Flood might result in new sales tax for Austin

City considers all options in wake of $12 million loss

By Roxana Orellana

Austin officials are considering a city sales tax as a way to raise money to help recover from last month's record flood.

"We have discussed it from time to time as a source for funding for projects," Mayor Bonnie Rietz said. "And it has already come up now for the flood."


Record flooding two weeks ago caused an estimated $12 million in damage to nearly 80 businesses and 300 homes in Austin. Two people died as a result of flooding when the Cedar River crested at 25 feet on Sept. 15.

In the next few months, Austin will be looking at the feasibility of adopting a 0.5 percent sales tax, which would help generate about $1.1 million annually. It's expected that about 87 percent of the sales tax would come from Austin residents.

Whatever solution the city comes up with, Rietz said, it will involve federal, state and local money.
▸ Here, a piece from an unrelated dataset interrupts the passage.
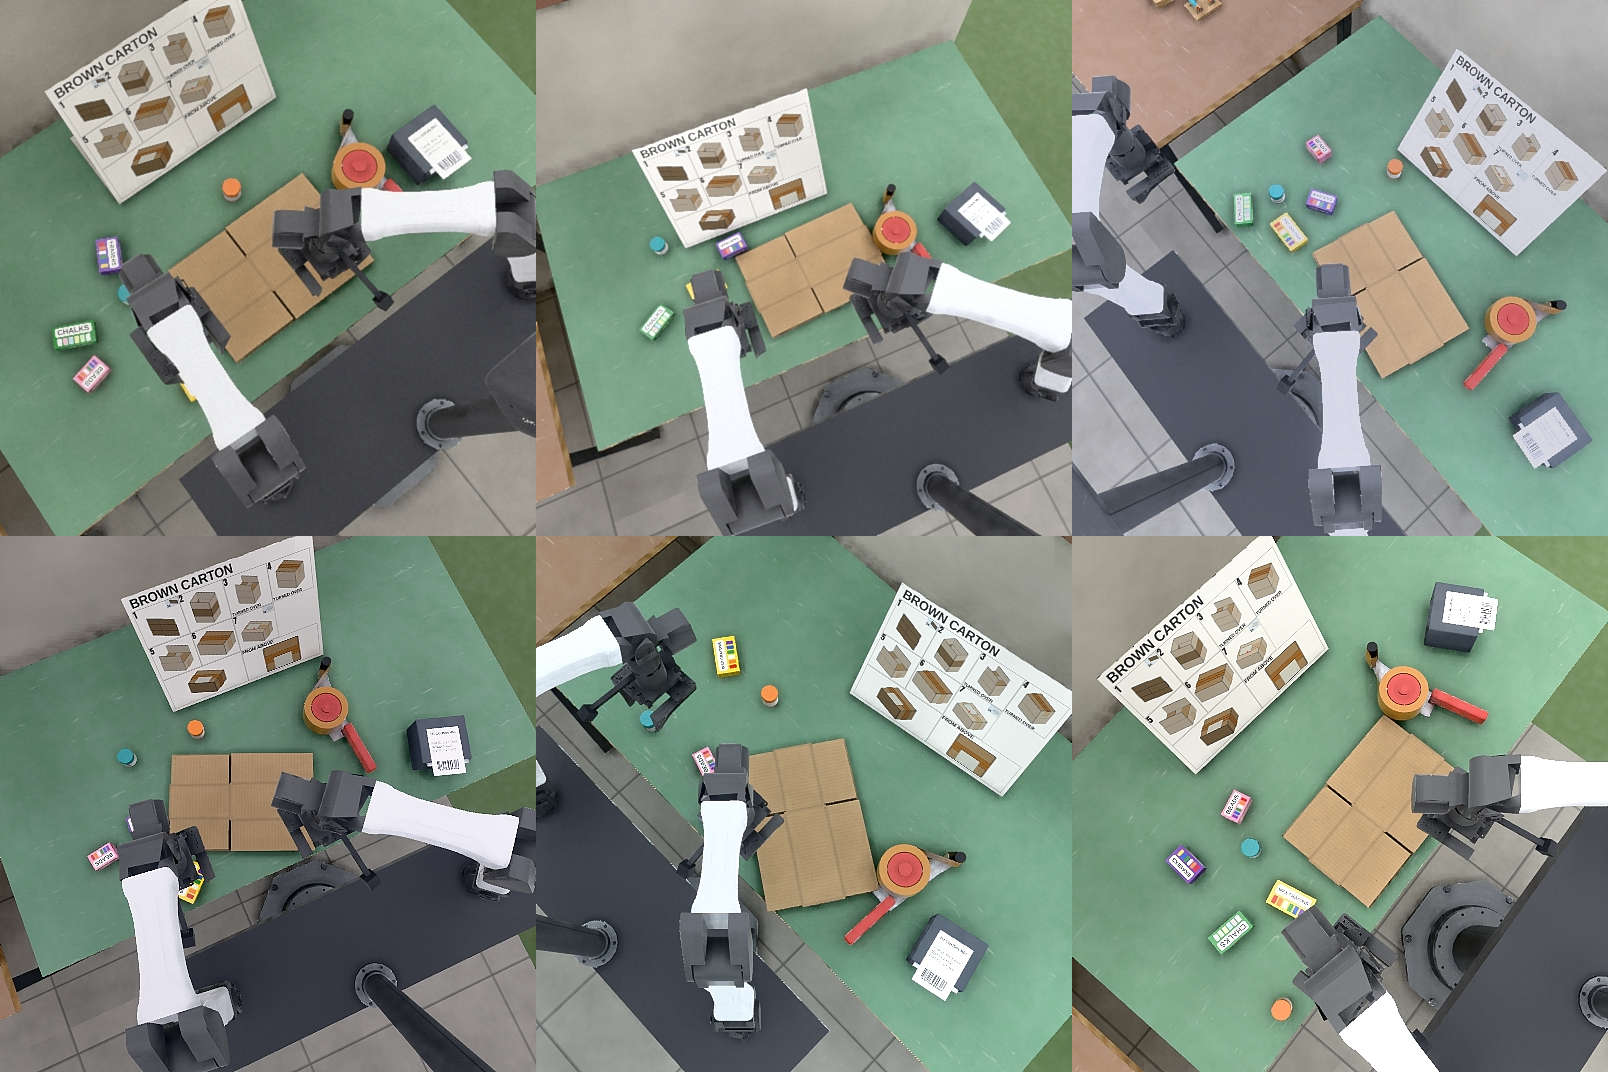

The sales tax would be a way to raise the local contribution, she added.

Before a city can enact a sales tax, the Legislature must give its blessing and voters must pass a referendum.
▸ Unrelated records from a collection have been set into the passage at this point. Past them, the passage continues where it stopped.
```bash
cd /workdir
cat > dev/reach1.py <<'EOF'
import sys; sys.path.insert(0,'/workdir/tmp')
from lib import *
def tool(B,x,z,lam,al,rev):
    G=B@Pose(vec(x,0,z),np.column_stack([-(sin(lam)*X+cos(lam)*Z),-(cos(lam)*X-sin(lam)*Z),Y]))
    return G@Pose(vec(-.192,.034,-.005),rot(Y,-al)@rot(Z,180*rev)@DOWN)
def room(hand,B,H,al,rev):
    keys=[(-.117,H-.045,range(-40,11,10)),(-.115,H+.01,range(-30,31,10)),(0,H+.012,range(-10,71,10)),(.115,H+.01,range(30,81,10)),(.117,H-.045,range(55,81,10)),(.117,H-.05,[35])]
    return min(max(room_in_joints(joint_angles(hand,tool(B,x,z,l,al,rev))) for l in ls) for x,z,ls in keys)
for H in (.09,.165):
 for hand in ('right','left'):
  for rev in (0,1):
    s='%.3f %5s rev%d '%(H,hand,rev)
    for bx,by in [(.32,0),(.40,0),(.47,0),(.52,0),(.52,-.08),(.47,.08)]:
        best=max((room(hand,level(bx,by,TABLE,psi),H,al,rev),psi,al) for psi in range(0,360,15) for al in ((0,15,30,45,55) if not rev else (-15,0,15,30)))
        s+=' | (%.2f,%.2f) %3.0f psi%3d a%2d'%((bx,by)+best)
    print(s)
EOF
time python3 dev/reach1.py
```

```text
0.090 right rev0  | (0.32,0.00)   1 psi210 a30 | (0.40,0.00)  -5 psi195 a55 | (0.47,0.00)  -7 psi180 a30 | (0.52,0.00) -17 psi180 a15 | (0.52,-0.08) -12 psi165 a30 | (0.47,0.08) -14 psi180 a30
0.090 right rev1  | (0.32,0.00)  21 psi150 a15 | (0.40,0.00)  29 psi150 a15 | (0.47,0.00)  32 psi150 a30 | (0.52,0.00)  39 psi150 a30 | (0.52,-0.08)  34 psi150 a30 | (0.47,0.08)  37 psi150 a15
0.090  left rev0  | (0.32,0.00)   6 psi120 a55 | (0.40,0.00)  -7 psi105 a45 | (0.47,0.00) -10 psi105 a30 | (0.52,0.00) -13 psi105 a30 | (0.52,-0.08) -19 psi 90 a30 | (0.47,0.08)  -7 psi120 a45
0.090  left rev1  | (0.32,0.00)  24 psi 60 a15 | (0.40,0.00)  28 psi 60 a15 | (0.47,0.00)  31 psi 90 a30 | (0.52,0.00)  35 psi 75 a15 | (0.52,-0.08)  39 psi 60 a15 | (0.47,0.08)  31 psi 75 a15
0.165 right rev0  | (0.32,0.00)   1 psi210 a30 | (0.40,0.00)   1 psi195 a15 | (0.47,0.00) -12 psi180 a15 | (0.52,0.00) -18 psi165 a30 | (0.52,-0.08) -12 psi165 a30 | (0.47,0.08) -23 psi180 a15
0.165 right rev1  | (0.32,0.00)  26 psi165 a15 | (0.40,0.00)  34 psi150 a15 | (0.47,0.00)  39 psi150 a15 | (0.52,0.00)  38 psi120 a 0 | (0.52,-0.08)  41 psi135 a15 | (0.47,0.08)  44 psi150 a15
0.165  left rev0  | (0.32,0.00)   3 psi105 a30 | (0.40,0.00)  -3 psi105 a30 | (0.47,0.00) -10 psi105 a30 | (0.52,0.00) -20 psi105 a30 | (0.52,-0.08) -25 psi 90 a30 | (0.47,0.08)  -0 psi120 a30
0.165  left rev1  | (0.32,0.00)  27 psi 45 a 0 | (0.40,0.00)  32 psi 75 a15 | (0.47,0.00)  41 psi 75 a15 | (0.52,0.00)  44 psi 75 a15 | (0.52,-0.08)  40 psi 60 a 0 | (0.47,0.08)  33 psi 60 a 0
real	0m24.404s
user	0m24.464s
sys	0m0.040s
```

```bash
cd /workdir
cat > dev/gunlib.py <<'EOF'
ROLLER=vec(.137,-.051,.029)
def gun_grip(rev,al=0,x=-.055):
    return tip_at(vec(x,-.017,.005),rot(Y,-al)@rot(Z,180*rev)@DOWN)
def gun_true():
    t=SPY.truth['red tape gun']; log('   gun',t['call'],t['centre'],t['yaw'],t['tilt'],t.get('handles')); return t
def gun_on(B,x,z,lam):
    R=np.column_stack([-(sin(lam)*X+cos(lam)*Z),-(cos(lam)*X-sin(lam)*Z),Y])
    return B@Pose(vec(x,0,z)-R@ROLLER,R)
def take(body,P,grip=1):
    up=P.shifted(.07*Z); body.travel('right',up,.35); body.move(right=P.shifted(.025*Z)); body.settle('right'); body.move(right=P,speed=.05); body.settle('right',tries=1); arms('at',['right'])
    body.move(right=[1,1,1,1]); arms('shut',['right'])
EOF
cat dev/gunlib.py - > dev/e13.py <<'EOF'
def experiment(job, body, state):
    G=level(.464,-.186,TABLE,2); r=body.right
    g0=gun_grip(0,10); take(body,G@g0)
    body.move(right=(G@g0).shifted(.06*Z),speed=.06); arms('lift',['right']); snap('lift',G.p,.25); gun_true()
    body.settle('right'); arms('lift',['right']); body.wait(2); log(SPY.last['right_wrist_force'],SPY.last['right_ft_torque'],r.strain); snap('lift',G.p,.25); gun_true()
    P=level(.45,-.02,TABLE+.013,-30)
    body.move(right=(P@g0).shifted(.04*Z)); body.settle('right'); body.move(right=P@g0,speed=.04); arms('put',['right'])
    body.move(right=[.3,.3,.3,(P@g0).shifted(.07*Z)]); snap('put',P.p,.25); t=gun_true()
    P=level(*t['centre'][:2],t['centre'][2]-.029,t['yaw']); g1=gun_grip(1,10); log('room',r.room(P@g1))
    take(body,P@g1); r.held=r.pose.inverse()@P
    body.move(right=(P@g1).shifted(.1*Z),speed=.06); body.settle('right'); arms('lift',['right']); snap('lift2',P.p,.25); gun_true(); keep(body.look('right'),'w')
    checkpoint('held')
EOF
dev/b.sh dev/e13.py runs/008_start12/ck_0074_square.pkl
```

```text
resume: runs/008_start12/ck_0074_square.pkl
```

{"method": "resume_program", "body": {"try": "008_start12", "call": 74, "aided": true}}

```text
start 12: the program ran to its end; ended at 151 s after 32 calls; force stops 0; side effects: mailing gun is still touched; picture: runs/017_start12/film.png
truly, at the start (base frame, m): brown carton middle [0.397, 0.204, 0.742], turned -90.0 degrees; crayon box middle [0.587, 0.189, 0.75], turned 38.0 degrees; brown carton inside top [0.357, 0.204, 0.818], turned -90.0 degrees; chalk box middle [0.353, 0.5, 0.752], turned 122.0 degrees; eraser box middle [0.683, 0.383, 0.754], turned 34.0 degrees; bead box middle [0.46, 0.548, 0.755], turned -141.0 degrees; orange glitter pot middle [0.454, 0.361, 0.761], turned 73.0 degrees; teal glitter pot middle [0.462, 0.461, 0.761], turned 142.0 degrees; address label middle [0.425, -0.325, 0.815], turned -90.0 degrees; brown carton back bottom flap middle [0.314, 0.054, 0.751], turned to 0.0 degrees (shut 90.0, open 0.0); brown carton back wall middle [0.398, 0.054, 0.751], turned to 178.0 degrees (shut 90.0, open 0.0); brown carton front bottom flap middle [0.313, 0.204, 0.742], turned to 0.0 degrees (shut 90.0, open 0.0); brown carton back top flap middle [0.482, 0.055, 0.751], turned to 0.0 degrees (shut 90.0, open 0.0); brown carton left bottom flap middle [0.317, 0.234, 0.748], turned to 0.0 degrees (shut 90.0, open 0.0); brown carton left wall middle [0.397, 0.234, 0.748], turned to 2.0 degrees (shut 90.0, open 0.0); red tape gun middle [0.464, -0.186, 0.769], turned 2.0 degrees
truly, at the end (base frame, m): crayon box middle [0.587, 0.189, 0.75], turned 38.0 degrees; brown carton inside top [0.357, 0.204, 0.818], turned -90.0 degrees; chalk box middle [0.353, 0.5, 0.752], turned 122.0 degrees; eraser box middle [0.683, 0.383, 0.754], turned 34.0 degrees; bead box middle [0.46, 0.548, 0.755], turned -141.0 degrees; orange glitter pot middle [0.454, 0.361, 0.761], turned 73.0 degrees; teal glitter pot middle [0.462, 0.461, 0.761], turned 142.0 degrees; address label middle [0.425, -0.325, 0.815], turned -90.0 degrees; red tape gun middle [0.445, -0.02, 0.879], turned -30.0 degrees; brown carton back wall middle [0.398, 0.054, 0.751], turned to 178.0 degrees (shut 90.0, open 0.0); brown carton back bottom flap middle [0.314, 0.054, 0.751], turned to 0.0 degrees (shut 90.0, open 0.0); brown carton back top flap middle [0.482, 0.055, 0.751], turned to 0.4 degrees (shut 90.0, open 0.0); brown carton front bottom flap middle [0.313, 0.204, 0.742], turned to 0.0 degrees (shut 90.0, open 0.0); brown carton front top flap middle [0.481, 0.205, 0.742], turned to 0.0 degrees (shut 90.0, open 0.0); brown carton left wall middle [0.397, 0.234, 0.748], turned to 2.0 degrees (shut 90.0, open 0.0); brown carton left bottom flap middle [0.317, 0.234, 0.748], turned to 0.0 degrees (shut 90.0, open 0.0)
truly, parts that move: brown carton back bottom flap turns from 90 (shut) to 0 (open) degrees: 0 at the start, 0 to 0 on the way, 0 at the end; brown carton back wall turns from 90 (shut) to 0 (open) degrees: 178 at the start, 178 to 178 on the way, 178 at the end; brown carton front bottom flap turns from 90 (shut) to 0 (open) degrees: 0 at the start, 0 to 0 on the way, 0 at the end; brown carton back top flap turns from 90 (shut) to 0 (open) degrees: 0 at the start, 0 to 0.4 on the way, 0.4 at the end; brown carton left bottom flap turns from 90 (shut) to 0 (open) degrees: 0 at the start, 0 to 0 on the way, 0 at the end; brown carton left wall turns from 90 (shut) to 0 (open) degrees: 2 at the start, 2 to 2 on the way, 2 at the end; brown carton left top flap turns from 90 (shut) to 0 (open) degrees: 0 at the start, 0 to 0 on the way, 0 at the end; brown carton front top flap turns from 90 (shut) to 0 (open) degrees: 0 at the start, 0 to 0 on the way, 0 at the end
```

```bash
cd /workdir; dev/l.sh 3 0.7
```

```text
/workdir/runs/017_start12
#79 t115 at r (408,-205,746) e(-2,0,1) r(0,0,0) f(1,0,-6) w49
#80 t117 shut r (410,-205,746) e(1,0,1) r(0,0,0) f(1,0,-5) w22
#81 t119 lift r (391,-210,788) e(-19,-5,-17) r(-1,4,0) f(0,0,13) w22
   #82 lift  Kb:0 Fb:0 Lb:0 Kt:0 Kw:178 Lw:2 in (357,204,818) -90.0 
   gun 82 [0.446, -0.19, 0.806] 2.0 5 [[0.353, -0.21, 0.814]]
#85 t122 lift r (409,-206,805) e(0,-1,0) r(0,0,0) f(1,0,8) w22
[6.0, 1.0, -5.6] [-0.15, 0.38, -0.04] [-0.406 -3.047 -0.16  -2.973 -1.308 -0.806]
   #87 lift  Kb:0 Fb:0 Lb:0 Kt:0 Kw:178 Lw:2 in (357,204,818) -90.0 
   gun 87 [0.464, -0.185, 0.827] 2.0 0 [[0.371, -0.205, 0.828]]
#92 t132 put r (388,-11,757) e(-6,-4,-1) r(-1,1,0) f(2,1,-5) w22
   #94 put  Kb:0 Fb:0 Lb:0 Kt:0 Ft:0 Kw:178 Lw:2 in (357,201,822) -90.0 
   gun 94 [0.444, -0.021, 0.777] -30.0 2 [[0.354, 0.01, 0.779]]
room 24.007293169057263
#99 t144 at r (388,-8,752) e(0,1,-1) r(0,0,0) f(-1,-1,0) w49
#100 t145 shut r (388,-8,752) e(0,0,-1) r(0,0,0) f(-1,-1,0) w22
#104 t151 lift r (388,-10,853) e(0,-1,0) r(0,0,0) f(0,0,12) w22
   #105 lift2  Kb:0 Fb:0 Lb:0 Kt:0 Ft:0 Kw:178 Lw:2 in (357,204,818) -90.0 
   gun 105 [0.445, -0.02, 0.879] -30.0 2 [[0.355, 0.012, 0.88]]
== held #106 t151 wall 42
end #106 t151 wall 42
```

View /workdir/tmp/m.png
City officials expect to put together a sales tax request for the upcoming legislative session.

Austin has considered a sales tax before, but has never gone through the process of applying it.

"We've opened the book and were looking at all aspects now as to what direction we should take for both a solution and funding," Rietz said.

City council members also decided Monday to recognize flood volunteers with a small gift and lunch. The council agreed to take funds set aside for the city's annual banquet and money not used for the Coalition of Greater Minnesota Cities conference this summer to thank city and utilities staff, as well as Red Cross and Salvation Army volunteers who helped during the floods.


Austin staff members will finish the appliance pick-up service for flood victims on Wednesday.